Я пробежал глазами пространное свидетельство автора «Черных сухарей».
«Будучи начальником лагпункта, относился к заключенным хорошо, за что и был вскоре арестован и осужден…»
Я перебирал грязные, липкие, многократно листанные невнимательными пальцами начальства показания Драбкиной…
И Флеминг, склоняясь к моему уху и дыша перегаром рома, хрипло объяснил, что он-то в лагере был «человеком» – вот даже Драбкина подтверждает.
– Тебе все это надо?
– Надо. Я этим заполняю жизнь. А может быть, чем черт не шутит. Пьем?
– Я не пью.
– Эх! По выслуге лет. Тысячу четыреста. Но мне надо не это…
– Замолчи, или я повешусь, – закричала Катя, жена.
– Она у меня сердечница, – объяснил Флеминг.
– Возьми себя в руки. Пиши. Ты владеешь словом. По письмам. А рассказ, роман – это ведь и есть доверительное письмо.
– Нет, я не писатель. Я хлопочу…
И, обрызгав слюной мое ухо, зашептал что-то совсем несуразное, как будто и не было никакой Колымы, а в тридцать седьмом году Флеминг сам простоял семнадцать суток на «конвейере» следствия и психика его дала заметные трещины.
– Сейчас издают много мемуаров. Воспоминаний. Например, «В мире отверженных» Якубовича. Пусть издадут.
– Ты написал воспоминания?
– Нет. Я хочу рекомендовать к изданию одну книгу – знаешь какую. Я ходил в Лениздат – говорят, не твое дело…
– Какую же книгу?
– Записки Сансона, парижского палача. Вот это был бы мемуар!
– Парижского палача?
– Да. Я помню – Сансон отрубил голову Шарлотте Кордэ и бил ее по щекам, и щеки на отрубленной голове краснели. И еще: тогда были «балы жертв». У нас бывают «балы жертв»?
– «Бал жертв» – это относится к термидору, а не просто к послетеррорному времени. Записки же Сансона – фальшивка.
– Так разве в этом дело – фальшивка или нет. Была такая книга. Выпьем рому. Много я перебирал напитков, и лучше всего ром. Ром. Ямайский ром.
Жена собрала обедать – горы какой-то жирной снеди, которая поглощалась почти мгновенно прожорливым Флемингом. Неукротимая жадность к еде осталась навек во Флеминге, как психическая травма осталась, как и у тысяч других бывших заключенных – на всю жизнь.
Разговор как-то прервался, в наступающих сумерках городских услышал я рядом с собой знакомое колымское чавканье.

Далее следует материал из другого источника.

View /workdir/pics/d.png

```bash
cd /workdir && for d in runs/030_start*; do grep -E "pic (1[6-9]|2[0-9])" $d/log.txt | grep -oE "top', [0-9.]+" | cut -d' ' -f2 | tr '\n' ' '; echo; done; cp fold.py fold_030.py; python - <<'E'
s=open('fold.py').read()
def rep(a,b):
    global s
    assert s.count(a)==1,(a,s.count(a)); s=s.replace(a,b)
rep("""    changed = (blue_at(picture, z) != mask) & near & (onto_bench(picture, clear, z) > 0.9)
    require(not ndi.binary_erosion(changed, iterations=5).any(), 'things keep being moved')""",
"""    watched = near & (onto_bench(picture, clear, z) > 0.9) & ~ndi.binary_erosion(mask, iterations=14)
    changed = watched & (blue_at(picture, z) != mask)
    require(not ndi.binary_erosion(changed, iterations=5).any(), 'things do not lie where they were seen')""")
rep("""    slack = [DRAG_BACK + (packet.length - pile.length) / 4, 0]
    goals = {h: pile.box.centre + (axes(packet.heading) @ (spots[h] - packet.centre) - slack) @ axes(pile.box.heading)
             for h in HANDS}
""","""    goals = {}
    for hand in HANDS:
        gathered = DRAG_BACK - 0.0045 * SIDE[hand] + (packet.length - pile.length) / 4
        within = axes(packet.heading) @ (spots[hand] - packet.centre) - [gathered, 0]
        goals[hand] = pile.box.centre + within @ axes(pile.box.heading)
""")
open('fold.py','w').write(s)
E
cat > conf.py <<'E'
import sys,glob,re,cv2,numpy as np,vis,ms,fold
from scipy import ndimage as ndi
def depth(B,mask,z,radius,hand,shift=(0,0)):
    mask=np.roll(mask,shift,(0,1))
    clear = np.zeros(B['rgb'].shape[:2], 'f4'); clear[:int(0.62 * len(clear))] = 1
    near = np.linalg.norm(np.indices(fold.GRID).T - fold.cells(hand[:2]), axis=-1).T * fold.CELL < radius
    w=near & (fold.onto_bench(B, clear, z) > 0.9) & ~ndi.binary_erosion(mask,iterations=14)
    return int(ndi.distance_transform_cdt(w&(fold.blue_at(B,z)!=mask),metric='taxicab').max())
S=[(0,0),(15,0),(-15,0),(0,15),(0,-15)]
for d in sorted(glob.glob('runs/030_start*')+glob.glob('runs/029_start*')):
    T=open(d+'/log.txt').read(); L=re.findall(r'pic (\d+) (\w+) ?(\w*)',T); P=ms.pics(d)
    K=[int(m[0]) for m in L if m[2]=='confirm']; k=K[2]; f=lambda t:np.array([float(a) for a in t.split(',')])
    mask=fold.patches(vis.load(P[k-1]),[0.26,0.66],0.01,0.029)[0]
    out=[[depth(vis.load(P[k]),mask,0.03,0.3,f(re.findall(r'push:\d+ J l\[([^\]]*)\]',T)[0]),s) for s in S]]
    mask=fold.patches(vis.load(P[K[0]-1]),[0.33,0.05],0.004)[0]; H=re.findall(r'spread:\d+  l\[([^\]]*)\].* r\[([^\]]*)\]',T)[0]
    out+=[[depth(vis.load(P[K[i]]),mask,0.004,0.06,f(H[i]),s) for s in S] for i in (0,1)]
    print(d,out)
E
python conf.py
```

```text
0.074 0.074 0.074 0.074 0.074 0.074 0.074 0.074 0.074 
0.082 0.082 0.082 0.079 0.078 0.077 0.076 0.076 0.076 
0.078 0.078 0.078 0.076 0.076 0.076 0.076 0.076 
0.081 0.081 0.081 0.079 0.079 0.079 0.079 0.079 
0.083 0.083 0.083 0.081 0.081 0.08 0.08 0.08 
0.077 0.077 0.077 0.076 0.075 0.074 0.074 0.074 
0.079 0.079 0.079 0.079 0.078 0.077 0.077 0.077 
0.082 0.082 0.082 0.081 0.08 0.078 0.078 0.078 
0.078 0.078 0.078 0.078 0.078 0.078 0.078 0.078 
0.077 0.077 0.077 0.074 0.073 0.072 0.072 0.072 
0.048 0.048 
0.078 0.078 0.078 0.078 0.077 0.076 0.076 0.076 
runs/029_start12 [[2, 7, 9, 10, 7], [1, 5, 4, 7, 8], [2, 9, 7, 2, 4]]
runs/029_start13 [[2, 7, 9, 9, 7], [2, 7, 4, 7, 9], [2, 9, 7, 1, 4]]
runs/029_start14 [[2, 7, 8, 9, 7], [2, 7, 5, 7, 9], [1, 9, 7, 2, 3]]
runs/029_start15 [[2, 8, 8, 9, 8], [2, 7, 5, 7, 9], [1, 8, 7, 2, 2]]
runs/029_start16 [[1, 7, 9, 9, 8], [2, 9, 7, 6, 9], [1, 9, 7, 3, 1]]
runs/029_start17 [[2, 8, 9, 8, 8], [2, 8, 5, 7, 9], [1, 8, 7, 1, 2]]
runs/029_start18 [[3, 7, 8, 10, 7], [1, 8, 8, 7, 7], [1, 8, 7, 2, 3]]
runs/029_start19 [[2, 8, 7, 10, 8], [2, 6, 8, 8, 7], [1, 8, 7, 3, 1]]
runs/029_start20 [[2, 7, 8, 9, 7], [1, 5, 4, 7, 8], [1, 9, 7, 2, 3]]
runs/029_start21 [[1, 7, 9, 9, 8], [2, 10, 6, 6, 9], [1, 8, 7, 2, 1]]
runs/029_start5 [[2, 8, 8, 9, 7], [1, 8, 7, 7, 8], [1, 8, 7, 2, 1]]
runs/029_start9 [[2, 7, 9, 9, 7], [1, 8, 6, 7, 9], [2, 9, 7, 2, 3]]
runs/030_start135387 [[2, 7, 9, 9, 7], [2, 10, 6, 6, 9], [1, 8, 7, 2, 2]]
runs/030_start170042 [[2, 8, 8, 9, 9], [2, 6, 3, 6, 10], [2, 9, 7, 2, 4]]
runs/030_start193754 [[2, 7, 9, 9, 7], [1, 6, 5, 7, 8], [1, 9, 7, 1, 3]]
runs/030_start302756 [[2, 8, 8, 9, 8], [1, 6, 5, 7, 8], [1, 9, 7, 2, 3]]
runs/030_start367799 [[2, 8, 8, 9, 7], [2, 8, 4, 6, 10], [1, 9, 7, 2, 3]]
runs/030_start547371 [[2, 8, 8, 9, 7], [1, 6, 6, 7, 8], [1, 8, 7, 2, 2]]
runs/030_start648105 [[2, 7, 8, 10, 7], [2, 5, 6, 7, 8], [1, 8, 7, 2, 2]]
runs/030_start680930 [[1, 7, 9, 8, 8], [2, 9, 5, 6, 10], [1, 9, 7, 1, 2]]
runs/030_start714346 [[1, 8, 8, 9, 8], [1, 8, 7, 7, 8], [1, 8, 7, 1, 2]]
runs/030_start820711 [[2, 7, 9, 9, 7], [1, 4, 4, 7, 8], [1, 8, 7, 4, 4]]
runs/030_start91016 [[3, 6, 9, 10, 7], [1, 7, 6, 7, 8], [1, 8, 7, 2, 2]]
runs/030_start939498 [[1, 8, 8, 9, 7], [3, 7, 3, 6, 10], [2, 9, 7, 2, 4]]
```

Я подумал о силе жизни – скрытой в здоровом желудке и кишечнике, способности поглощать – это и было на Колыме защитным рефлексом жизни у Флеминга. Неразборчивость и жадность. Неразборчивость души, приобретенная за следовательским столом, тоже была подготовкой, своеобразным амортизатором в этом колымском падении, где никакой бездны Флемингу не было открыто – все он знал и раньше, и это дало ему спасение – ослабило нравственные мучения, если эти мучения были! Никаких дополнительных душевных травм Флеминг не испытал – он видел худшее, и равнодушно смотрел на гибель всех рядом, и готов был бороться только за свою собственную жизнь. Жизнь была спасена, но на душе Флеминга остался какой-то тяжелый след, который нужно было стереть, очистить покаянием. Покаянием – обмолвкой, полунамеком, беседой с самим собой вслух, без сожаления, без осуждения. «Мне попросту не повезло». И все же рассказ Флеминга был покаянием.